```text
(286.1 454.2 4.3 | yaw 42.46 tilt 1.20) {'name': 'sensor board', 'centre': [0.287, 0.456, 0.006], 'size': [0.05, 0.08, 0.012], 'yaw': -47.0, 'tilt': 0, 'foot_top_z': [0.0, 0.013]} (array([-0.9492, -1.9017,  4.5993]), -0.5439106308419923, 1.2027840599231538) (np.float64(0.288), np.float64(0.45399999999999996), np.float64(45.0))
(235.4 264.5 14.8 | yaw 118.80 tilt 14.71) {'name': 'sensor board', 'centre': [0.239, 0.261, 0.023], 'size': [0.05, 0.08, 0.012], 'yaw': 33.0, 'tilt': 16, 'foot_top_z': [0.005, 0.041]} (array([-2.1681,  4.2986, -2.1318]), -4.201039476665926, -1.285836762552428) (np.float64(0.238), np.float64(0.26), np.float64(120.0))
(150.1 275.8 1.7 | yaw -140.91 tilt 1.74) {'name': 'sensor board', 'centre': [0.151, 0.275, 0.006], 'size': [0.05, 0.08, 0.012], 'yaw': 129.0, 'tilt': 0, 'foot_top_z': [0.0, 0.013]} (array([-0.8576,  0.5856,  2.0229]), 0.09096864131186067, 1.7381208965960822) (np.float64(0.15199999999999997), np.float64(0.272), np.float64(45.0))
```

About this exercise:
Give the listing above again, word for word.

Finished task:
```text
(286.1 454.2 4.3 | yaw 42.46 tilt 1.20) {'name': 'sensor board', 'centre': [0.287, 0.456, 0.006], 'size': [0.05, 0.08, 0.012], 'yaw': -47.0, 'tilt': 0, 'foot_top_z': [0.0, 0.013]} (array([-0.9492, -1.9017,  4.5993]), -0.5439106308419923, 1.2027840599231538) (np.float64(0.288), np.float64(0.45399999999999996), np.float64(45.0))
(235.4 264.5 14.8 | yaw 118.80 tilt 14.71) {'name': 'sensor board', 'centre': [0.239, 0.261, 0.023], 'size': [0.05, 0.08, 0.012], 'yaw': 33.0, 'tilt': 16, 'foot_top_z': [0.005, 0.041]} (array([-2.1681,  4.2986, -2.1318]), -4.201039476665926, -1.285836762552428) (np.float64(0.238), np.float64(0.26), np.float64(120.0))
(150.1 275.8 1.7 | yaw -140.91 tilt 1.74) {'name': 'sensor board', 'centre': [0.151, 0.275, 0.006], 'size': [0.05, 0.08, 0.012], 'yaw': 129.0, 'tilt': 0, 'foot_top_z': [0.0, 0.013]} (array([-0.8576,  0.5856,  2.0229]), 0.09096864131186067, 1.7381208965960822) (np.float64(0.15199999999999997), np.float64(0.272), np.float64(45.0))
```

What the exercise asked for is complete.